Come spiega quell’enorme successo?
«Mettiamola così: con la scusa della contestazione e dell’amore libero venivano tutti a vedere Edwige Fenech e me. Beh, più Edwige che me...».

Era lei la più bella?
«Sì, perché Edwige non è sexy solo per il sedere o il seno. Troppo facile così. Edwige è sexy anche nel naso, nell’orecchio, nel sorriso. È sexy dappertutto» (segue una irriferibile esclamazione in pugliese, ndr)».

Mai stato tentato?
«Ma dove potevo andare io? Erano tutte corteggiate da uomini bellissimi, ricchi e potenti. Figurarsi. Anzi, una volta Edwige se ne è accorta e mi ha detto: “Non buttarti giù, in fondo non sei così brutto”. E io: “È proprio quell’in fondo che mi butta giù!”».

E non si imbarazzava mai? In fondo, lei ha fatto cinque anni in seminario.
«Solo perché in una famiglia contadina come la mia quella ecclesiastica era l’unica carriera che si poteva sognare. “Pasqualino ha tutti bei voti” dicevano, “mandiamolo in seminario che magari ci diventa cardinale”. Comunque con quello che si vede oggi si capisce che erano film ingenui, puliti. Anche perché le attrici facevano la doccia in continuazione. Più puliti di così!».

E «L’allenatore nel pallone» come è nato?
«Da un incontro con Nils Liedholm all’aeroporto. Mi fa: “Tu che sei di Andria, lo conosci Oronzo Pugliese, l’allenatore del Bari? Ah, era un tipo eccezionale, si portava pure le galline allo stadio!”. Da lì l’idea di Oronzo Canà. Canà perché la moglie si chiama Mara e così potevo fare il gioco di parole Mara-Canà...».

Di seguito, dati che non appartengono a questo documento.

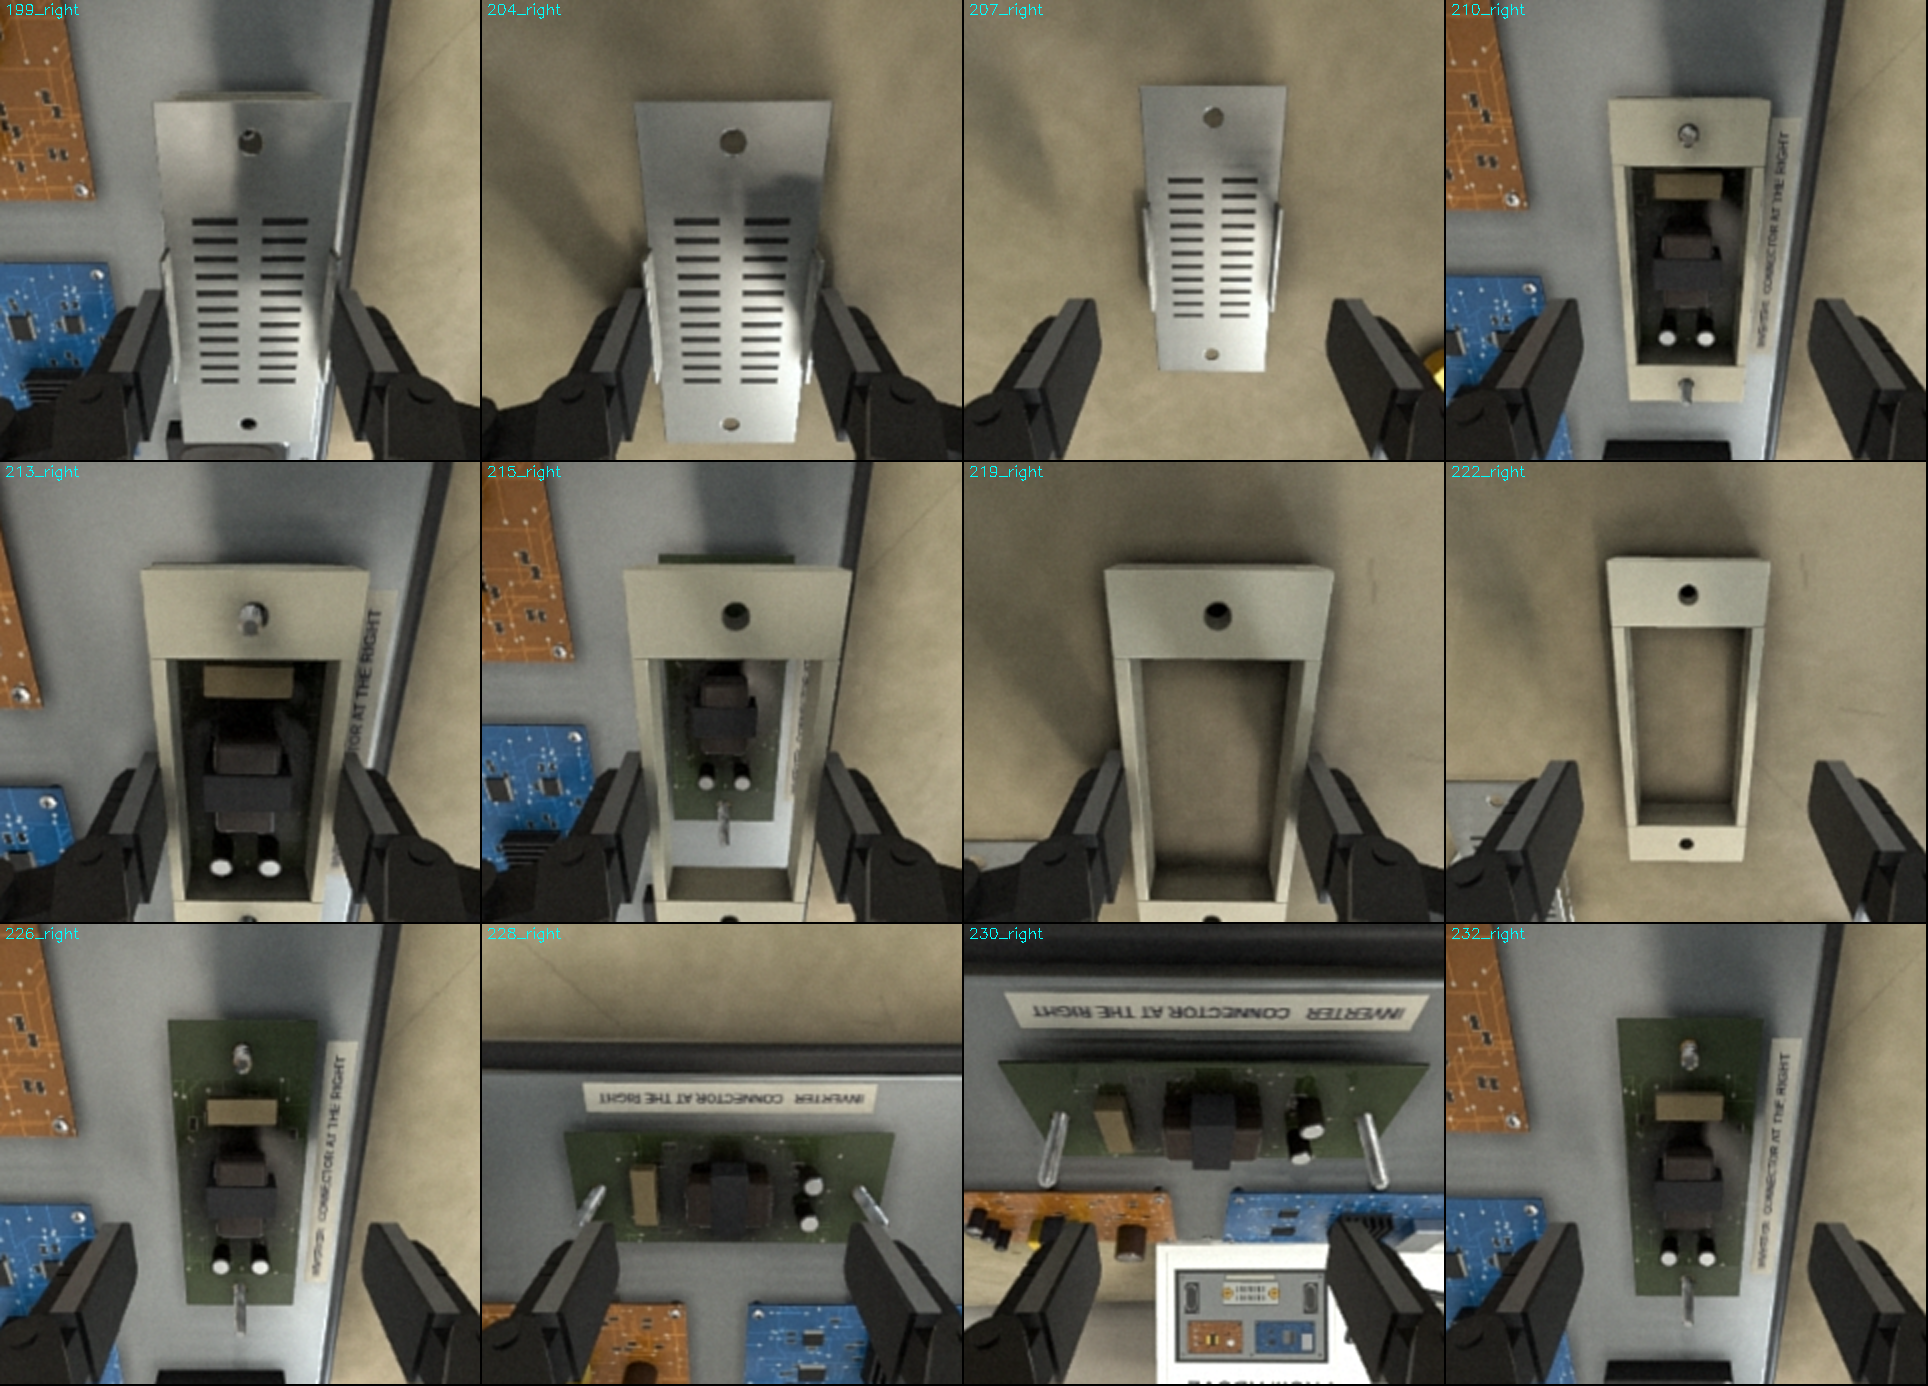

Lei è famoso pure in Germania, dove nel 2009 ha ottenuto grande successo con la commedia «Indovina chi sposa mia figlia!».
«Sì, e tutto imparando le frasi a memoria o leggendole sui cartelli, perché io non parlo il tedesco. Ho visto il film il giorno della prima. Mi hanno coperto di applausi e io dicevo: “Danke danke”, ma non avevo capito un’acca della storia. Il problema è che ora là mi fermano per strada e quando dico che non parlo tedesco pensano che stia facendo lo spiritoso».

Ma lei quando si è accorto che era esplosa la «Linomania»?
«Una decina di anni fa, da vari segni. Uno è che da un po’ anziché dirmi: “Ti conosco, sei quello dei film”, mi dicono solo: “Grazie Lino”. Un altro sono i bimbi che vogliono abbracciarmi. Un altro ancora, le cose folli che scrivono i fan: guardi qui (mi mostra un foglio con scritto “Tu per me sei più che la bandiera, tu sei... Lino nazionale”). Anche il fatto che Quentin Tarantino mi abbia gridato “Maestro” a Venezia mi ha aperto gli occhi. Ma il segno più importante è che oggi suore e preti mi salutano: prima mi evitavano, ero “scandaloso”. A proposito...».

...un’altra storiella?
«Già. Passeggiavo per Roma quando l’auto di un cardinale straniero ha accostato al mio fianco. L’autista si è messo a parlare in spagnolo col porporato, che era imbarazzatissimo. Alla fine, ancora più rosso del suo abito talare, ha tirato fuori il cellulare e mi ha mostrato un video: era la scena in cui io e un prete ci prendiamo a schiaffoni in “Vieni avanti cretino”. E mentre la guardava, rideva come un matto!».